If East London restaurants were to caricature themselves, it’s likely Papi would be the resulting venue. It was launched by two men; one who opened a dining pop-up called Hot 4 U and served esoteric food that felt extremely tongue-in-cheek and yet entirely serious, the other who opened much-loved natural wine store Wingnut Wines, known for stocking some of the best sulphite-free drops that have become so synonymous with Hackney.

The food is bold and interesting and plays on the area’s love for idiosyncratic combinations (take, say, the cheeseburger tartare, or the potato garlic bread topped with whipped cheese), and the music gets steadily louder over the course of the evening (the chefs may also moonlight as MCs, through a microphone that, the first time you hear it, will likely induce your fight-or-flight response). But in amongst the fun and frivolity, this is a restaurant to take seriously (partly because it does so much of the opposite). There’s no need for pomp or circumstance here when the food and wine speaks so firmly for itself.

What to drink

Charlie Carr, very much the wine-o of this duo, knows his bottles. With an affinity for the interesting and natural, he manages to source vibrant bottles that intrigue and delight, while avoiding any of the overly-funky, why-does-it-smell-like-cow-shit aroma, or the cider-ish palate. His familiarity with the wine list he’s curated became clear when he recommended a few bottles to us; each suggestion came with an anecdote or in-depth information about the winemaker and the vineyard itself, as if Carr has visited it in person, or they’re a close friend (maybe he has, maybe they are).

Downstairs, slightly squirrelled away and there for you to stumble upon when you totter down to the photograph-covered loos (keep an eye out for a salmon-shirt-adorned Rick Stein) is a little pocket of a bar, the perfect spot to slide up to for a pre-dinner cocktail, or settle into for a post-dinner piss-up, should things have not already gotten rowdy enough upstairs.

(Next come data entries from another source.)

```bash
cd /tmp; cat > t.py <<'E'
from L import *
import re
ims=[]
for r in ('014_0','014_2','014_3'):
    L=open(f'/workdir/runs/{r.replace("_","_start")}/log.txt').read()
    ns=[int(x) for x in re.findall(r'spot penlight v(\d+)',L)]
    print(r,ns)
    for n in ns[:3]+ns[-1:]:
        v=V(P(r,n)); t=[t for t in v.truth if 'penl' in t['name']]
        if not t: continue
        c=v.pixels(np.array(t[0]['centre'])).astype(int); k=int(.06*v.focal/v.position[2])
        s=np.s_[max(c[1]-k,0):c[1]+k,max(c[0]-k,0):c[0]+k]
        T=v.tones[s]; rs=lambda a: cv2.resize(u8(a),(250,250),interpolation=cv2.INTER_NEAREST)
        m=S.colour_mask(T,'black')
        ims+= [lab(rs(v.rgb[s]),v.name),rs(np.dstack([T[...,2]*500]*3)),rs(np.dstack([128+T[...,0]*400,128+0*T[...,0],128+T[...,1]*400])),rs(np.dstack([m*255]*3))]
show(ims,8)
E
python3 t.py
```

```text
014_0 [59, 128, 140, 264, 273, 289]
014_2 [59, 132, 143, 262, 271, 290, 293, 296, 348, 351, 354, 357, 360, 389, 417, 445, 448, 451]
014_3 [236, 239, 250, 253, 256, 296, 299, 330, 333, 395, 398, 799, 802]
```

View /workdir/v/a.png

It serves a concise selection of the food menu upstairs, with a focus on great cocktails from the drinks side of things, or the option to just continue to make your way through Carr’s beautifully-curated wine list.

What to eat

Perhaps it would be quicker to turn this into an outline of what not to eat which would be a simple, one-word answer: nothing. This is punchy food that delivers big-time on the flavour front without feeling like a gimmick or too much. It pulls on a multitude of flavour influences, from Thai to Spanish, but nothing feels out of place or incorrectly curated. Quite the opposite; the lemongrass and chilli smoked rabbit kielbasa (zingy, spicy, whack-you-round-the-face kind of good), doesn’t feel like an incongruous prelude to Palourde clams with fermented pepper romesco. Rather, they feel like cousins, or close friends, because there’s enough of a connecting thread in both ingredients and excitement that it all feels cohesive.

That being said, if the kielbasa is on the menu, order it. It will whet your palate in the best of ways. The langoustines? Get them too. Potentially the most reasonably priced plate of these crustaceans that I’ve seen in a while, they are a rare occasion in which chef Matthew Scott steps back on the flavour front and lets the ingredient do the talking, adding just a hint of tosazu (dashi vinegar) and chives to elevate the natural sweetness of the crustaceans. The aforementioned Palourde clams are a necessary addition too – don’t forget a side of sourdough to mop up the sauce; you’ll want to savour every last drop. Oh, and the butter that comes with that bread is made with cream, buttermilk and a fermentation made from the leftover bread.... yep. Like I said – this is food to take seriously, even if on the surface it seems playful.